Laboratory studies involving humans and animals reproducibly show that chondrocytes undergo programmed cell death after intra-articular fracture [8, 9, 15]. These models predictably reproduced osteoarthritic changes. Good outcomes were reported with large articular stepoffs as long as joint stability was maintained [6]. One could argue, then, that the goal should be only to restore overall joint alignment and stability with the premise that the articular cartilage is doomed regardless of the degree of reduction. However, if chondrocytes undergo apoptosis after fracture, then some degree of osteoarthritis is going to occur, and worse outcomes have been reported with full-thickness defects and joint congruity loss [7]. If the articular cartilage is to suffer a lethal insult, a congruent reduction is surely preferred over any residual stepoff to minimize wear of the opposing joint surface.

Considering the articular reduction of tibial plateau fractures, much variability remains as to the accepted amount of residual stepoff, with some recommending <3 mm and others accepting up to 10 mm [4, 5]. This is most likely the result of imperfect reduction tools, as anatomic reduction is always preferred. Though posttraumatic arthritis at the knee is correlated more with overall joint alignment and stability, restoring the native anatomy is always the goal. Higher rates of posttraumatic arthritis have been reported after distal radius fractures when >2 mm of step-off remained [16]. Pattee and Thompson [17] recommend reducing the articular surface of the distal radius to within 1 mm to reduce posttraumatic arthritis. Wrist arthroscopy was recommended to better visualize the articular surface and ensure optimal reduction [18].

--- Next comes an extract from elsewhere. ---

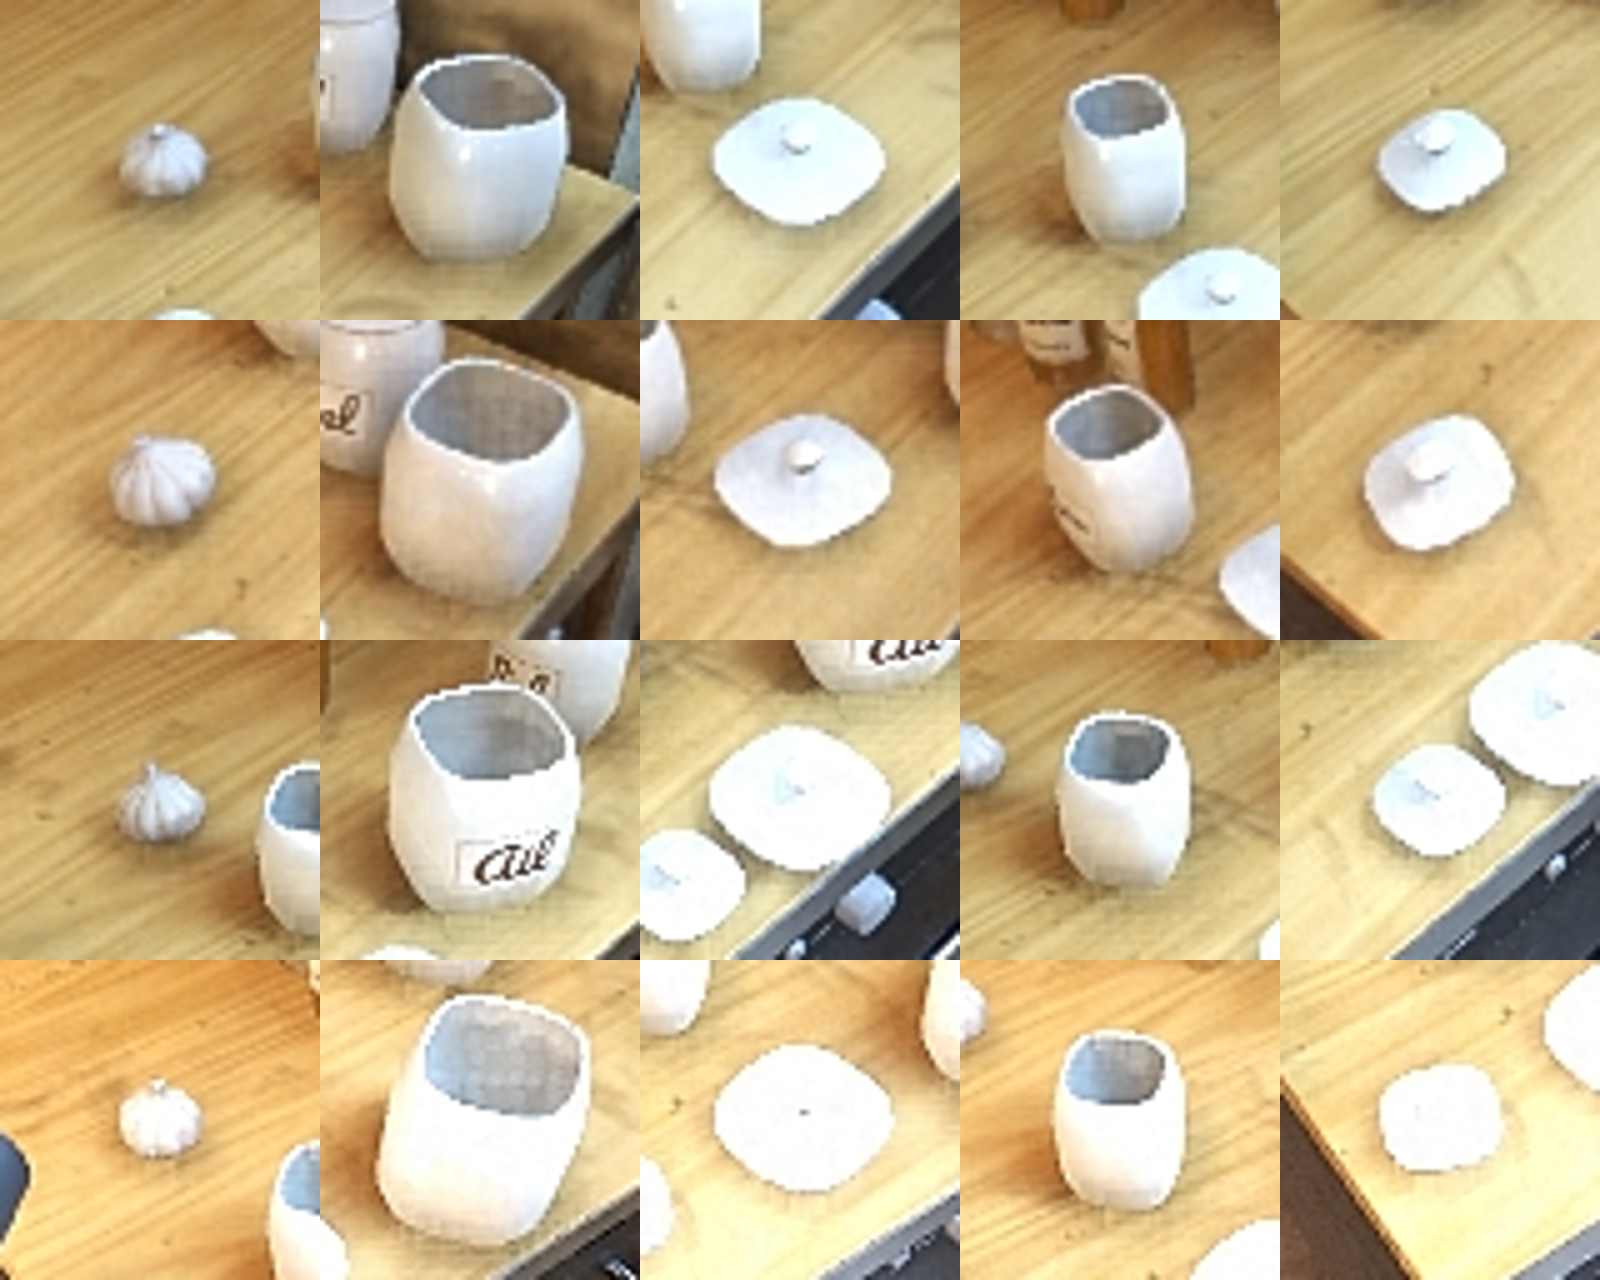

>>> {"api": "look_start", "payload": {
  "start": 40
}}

Altered contact forces have been shown in ankles after intra-articular fractures of the tibial plafond [19]. These forces changed proportionately to the level of residual joint incongruity. The alterations in peak pressure distribution across the articular surface predispose the joint to the development of posttraumatic arthritis [19, 20]. Emphasis is placed on restoring the native articular anatomy to minimize changes in pressure distribution and subsequent arthritic changes.

The inflatable bone tamp appears promising in treating depressed intra-articular fractures of the tibial plateau and distal radius. It appears safe, as no instances of joint penetration, over-reduction, or balloon breakage occurred. In these regions, the balloon appears superior to conventional methods of reducing comminuted intra-articular fracture depressions and equivalent when elevating broad, minimally displaced, fragments. It offers the advantage of being minimally invasive and leaving behind a void of known size and volume. Many isolated joint depression fractures now treated nonoperatively could thus undergo a simple, minimally invasive procedure that would restore articular congruency with minimal morbidity. Caution should be used when generalizing the results of this study due to the small number of specimens used. In addition, we used cadaveric specimens, and the technique will need to be applied to actual patients. We have used the inflatable bone tamp in our trauma center with good success in >20 patients. A clinical study will follow once adequate numbers and follow-up have been achieved.